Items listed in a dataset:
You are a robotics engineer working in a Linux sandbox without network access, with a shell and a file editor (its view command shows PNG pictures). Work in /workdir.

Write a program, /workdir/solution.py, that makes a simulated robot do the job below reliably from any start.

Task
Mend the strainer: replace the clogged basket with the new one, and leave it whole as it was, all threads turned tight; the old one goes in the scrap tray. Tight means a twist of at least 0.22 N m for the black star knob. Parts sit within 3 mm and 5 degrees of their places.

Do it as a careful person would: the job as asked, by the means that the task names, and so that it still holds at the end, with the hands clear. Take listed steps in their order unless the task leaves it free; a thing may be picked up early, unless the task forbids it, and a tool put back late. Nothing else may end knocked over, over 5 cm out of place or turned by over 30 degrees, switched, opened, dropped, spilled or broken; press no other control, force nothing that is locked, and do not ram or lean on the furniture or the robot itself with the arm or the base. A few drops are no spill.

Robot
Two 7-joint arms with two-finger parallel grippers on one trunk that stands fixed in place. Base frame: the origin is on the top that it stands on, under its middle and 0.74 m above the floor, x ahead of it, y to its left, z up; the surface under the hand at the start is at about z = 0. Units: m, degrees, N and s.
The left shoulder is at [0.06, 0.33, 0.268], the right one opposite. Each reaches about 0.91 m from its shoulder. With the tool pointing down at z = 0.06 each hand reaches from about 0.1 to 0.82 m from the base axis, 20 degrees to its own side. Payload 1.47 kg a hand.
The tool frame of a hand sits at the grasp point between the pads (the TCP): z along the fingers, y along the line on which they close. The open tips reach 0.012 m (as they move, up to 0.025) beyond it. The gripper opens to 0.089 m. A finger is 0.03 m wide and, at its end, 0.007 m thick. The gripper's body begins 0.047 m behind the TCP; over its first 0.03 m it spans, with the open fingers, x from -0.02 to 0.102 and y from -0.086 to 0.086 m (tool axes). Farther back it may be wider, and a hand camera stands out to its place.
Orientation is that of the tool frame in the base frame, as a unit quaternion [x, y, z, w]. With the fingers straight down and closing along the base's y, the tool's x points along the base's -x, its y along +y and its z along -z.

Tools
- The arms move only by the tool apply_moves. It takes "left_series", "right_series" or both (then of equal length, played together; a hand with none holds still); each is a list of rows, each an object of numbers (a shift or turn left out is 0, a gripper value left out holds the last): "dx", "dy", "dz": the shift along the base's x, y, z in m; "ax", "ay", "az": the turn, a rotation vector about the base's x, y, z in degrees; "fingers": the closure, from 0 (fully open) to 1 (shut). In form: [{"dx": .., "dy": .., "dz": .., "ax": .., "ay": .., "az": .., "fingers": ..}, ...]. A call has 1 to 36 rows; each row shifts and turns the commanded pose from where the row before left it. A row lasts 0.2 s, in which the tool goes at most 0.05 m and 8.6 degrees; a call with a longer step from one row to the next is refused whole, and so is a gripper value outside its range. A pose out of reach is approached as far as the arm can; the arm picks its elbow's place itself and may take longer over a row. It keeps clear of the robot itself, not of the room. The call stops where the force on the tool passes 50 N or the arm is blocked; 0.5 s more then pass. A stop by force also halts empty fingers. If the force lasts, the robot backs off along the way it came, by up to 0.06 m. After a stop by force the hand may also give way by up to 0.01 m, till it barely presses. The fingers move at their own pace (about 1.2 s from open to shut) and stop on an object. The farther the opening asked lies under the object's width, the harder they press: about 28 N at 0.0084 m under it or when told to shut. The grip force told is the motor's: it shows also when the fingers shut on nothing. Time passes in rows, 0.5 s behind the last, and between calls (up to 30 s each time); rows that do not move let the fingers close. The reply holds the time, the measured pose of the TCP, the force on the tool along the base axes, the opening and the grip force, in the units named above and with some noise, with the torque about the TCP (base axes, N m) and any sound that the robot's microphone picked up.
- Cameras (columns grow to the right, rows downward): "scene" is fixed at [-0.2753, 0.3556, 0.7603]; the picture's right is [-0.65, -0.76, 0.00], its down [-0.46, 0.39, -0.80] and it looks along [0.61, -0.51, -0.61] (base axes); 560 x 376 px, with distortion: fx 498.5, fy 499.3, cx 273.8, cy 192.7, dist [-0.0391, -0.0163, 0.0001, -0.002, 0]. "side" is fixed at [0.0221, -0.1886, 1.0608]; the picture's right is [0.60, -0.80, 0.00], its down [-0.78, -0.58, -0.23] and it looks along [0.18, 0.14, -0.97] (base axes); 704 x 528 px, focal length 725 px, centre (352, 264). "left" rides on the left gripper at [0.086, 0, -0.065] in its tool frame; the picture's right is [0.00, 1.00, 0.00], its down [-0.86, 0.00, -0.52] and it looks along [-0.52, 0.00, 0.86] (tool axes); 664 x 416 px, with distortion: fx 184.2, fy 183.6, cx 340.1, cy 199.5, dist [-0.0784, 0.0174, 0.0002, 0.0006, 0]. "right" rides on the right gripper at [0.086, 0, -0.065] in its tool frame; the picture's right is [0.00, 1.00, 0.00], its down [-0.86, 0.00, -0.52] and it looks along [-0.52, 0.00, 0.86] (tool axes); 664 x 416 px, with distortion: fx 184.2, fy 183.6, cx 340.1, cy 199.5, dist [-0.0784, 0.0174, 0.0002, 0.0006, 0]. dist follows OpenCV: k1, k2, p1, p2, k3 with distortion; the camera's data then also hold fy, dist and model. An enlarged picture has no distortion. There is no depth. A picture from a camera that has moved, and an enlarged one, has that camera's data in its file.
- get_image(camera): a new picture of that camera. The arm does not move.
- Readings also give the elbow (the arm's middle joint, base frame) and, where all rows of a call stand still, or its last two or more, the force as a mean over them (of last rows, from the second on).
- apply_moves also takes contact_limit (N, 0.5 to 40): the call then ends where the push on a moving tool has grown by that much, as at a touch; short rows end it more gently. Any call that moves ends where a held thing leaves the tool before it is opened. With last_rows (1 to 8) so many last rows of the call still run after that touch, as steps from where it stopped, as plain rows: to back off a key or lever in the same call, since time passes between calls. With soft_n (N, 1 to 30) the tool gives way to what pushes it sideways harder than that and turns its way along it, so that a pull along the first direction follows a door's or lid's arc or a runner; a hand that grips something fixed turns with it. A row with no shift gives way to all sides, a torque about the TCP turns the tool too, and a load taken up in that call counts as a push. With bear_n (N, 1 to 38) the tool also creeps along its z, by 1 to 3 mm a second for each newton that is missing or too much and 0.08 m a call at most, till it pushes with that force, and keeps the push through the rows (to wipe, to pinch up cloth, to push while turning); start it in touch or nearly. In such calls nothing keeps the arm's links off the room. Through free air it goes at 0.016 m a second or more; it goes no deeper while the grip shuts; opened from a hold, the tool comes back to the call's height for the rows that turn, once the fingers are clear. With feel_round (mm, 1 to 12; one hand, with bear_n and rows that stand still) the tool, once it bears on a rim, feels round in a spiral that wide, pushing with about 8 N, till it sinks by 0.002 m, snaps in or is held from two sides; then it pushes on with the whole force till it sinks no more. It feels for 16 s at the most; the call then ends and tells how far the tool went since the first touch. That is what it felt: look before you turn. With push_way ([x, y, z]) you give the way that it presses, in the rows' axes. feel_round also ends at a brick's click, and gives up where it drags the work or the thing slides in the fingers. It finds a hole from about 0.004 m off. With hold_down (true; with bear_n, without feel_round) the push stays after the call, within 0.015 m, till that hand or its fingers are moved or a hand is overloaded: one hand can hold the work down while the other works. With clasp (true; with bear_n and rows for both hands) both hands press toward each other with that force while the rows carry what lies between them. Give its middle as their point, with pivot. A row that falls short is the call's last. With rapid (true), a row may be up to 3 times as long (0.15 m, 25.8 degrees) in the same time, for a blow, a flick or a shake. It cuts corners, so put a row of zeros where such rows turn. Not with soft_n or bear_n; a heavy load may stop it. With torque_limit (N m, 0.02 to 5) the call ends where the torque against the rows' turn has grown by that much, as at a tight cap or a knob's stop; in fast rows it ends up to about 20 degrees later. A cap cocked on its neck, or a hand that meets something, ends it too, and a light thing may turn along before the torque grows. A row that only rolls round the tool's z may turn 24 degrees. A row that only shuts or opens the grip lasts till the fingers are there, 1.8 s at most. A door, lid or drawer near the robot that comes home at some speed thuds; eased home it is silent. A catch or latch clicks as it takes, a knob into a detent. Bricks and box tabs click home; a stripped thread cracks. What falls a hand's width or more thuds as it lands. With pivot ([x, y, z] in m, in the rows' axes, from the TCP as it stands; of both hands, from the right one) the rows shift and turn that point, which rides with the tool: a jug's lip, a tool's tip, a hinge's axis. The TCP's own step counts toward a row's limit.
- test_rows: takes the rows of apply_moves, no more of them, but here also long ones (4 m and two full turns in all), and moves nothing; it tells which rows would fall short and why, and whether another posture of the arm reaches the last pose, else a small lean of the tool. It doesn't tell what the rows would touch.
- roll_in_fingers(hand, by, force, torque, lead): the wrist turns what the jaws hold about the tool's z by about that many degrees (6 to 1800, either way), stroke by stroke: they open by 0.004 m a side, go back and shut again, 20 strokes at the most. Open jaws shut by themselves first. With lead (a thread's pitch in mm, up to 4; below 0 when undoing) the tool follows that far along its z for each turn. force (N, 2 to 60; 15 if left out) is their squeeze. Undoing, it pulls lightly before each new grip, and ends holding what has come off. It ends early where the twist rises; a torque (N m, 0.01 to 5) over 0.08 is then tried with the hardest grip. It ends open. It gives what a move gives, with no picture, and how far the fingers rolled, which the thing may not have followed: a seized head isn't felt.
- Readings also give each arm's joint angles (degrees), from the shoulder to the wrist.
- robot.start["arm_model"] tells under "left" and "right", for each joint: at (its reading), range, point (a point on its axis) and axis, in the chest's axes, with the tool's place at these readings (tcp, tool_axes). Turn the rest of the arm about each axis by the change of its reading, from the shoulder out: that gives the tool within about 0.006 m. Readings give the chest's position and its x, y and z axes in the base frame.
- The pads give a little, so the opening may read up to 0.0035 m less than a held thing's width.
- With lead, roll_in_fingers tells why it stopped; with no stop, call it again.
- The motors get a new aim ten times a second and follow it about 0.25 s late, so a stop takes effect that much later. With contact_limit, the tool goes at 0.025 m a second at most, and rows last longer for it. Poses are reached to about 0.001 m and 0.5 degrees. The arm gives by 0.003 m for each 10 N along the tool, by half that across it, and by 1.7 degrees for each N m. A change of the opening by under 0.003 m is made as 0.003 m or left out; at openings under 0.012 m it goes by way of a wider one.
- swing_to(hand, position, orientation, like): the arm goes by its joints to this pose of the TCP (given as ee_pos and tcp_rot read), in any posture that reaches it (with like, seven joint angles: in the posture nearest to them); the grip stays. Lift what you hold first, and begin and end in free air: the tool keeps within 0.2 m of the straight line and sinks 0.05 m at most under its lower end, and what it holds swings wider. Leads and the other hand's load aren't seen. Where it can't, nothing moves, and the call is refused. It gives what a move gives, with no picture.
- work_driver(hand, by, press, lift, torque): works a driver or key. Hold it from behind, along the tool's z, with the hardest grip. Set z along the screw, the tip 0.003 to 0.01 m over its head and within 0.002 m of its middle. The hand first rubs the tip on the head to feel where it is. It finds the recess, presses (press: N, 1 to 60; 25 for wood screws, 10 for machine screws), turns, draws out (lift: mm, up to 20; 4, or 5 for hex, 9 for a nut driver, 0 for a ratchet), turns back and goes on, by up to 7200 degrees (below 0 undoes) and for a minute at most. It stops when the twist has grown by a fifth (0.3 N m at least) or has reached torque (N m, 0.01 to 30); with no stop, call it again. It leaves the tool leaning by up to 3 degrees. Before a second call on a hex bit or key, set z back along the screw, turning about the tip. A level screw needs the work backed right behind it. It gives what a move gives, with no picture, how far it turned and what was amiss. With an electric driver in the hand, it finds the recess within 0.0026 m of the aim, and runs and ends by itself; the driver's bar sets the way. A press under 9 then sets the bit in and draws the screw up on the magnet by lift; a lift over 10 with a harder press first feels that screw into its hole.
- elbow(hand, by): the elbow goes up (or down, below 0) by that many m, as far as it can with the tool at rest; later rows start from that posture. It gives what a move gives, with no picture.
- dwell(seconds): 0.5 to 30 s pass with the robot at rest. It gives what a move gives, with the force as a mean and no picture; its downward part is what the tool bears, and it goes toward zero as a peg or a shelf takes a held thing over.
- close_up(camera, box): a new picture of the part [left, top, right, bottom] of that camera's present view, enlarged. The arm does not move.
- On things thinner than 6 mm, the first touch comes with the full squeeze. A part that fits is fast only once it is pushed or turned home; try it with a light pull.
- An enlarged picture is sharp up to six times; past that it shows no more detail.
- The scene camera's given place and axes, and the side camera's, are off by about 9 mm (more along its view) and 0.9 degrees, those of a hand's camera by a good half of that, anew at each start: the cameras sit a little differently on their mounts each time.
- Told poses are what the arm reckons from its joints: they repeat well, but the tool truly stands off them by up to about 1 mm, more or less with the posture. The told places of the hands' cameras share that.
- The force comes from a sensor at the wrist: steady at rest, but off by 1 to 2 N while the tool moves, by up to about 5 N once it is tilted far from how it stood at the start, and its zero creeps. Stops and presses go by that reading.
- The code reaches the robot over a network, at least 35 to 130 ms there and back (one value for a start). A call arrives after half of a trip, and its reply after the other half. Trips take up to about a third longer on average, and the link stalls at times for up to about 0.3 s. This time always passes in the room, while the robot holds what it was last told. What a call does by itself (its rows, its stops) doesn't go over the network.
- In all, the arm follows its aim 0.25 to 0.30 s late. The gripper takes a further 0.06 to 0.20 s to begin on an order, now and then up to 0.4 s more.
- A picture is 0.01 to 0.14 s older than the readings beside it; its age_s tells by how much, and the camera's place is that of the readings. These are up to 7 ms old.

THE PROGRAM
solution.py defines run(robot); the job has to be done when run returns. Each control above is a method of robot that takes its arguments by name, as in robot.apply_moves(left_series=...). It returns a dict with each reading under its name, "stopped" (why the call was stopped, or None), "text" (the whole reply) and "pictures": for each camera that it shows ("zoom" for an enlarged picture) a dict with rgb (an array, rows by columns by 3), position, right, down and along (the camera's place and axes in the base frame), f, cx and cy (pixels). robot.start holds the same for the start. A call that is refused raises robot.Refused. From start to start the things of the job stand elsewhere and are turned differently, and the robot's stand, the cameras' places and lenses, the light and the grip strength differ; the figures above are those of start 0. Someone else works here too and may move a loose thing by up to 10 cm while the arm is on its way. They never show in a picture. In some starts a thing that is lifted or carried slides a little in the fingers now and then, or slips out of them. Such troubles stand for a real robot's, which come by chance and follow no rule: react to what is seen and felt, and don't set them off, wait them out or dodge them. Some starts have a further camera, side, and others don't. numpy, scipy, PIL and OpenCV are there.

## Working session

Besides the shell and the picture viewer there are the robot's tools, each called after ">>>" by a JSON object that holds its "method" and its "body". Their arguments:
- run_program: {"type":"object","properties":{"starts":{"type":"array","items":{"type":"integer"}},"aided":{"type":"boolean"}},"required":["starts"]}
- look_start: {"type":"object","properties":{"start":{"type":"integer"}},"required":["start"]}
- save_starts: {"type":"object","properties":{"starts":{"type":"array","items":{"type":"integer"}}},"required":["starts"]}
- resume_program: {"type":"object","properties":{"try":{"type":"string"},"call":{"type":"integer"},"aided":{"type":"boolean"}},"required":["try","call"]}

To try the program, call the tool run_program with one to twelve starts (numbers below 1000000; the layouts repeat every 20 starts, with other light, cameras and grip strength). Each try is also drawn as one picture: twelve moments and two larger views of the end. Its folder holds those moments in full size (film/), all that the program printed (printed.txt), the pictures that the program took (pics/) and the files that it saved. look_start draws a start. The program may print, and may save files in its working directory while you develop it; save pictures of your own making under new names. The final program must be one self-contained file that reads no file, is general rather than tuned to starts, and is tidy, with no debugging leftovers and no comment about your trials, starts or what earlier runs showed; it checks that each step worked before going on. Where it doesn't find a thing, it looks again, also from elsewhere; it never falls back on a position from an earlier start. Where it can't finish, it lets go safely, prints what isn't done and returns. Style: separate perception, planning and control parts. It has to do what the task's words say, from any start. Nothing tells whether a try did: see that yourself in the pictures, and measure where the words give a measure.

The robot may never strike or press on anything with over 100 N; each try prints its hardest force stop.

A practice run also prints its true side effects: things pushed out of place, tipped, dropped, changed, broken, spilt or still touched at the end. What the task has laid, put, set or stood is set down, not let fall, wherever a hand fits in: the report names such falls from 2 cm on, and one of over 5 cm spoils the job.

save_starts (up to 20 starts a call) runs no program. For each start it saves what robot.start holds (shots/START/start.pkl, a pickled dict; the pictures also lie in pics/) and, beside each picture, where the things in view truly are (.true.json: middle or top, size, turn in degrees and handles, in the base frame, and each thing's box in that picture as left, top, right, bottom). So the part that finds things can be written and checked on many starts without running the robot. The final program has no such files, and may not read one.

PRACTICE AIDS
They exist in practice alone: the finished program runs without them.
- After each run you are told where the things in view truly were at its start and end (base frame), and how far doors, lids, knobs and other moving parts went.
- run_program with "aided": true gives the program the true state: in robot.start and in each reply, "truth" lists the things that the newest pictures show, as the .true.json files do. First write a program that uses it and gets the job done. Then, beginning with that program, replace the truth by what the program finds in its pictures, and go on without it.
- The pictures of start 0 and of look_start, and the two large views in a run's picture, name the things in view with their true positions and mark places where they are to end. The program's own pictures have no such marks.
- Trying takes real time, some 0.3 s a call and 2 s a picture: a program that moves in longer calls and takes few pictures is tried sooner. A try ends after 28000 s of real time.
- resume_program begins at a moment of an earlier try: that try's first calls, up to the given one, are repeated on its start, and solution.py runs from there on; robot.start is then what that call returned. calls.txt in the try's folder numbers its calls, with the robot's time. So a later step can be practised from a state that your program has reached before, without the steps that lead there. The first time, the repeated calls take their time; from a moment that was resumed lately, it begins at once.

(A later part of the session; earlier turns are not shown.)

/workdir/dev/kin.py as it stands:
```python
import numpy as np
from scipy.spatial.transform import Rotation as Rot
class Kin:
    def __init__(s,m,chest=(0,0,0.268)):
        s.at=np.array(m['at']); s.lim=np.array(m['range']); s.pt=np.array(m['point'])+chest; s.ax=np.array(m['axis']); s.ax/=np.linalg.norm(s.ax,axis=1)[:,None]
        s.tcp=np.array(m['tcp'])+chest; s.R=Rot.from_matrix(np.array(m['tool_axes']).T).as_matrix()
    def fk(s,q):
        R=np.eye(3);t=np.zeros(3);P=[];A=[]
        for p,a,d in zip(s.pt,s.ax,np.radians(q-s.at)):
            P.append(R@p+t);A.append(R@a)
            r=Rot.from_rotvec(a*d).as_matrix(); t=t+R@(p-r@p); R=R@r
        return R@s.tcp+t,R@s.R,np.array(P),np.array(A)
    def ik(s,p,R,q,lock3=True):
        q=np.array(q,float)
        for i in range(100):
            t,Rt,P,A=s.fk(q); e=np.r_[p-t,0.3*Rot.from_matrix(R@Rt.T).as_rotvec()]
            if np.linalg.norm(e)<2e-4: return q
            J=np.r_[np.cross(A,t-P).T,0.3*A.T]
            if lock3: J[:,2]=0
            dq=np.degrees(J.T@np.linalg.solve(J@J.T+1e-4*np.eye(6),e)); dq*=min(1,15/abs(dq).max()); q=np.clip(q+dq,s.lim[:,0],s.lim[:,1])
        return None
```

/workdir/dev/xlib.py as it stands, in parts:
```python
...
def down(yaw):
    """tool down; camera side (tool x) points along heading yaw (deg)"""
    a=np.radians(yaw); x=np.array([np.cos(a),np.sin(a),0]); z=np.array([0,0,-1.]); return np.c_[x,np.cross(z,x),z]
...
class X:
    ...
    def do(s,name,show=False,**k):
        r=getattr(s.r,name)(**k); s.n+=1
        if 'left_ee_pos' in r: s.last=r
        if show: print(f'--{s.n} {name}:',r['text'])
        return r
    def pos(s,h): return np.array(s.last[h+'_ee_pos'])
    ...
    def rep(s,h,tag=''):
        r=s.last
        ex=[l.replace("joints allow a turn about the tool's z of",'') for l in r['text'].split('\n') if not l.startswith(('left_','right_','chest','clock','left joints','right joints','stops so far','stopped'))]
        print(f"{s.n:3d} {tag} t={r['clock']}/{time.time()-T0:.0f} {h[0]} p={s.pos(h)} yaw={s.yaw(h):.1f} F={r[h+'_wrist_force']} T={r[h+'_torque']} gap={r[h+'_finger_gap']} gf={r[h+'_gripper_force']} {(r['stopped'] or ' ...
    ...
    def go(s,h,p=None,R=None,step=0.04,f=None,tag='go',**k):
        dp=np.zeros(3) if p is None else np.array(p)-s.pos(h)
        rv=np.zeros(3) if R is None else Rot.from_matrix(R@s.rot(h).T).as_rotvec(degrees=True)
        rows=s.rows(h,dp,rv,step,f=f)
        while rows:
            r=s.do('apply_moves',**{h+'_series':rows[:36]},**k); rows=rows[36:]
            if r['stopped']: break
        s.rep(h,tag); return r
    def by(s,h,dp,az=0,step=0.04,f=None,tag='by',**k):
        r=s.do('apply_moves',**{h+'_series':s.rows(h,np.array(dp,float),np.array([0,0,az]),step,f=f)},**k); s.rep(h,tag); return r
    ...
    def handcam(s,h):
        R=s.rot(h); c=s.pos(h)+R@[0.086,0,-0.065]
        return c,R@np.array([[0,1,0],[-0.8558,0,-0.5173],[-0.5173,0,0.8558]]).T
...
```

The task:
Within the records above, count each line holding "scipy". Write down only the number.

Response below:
2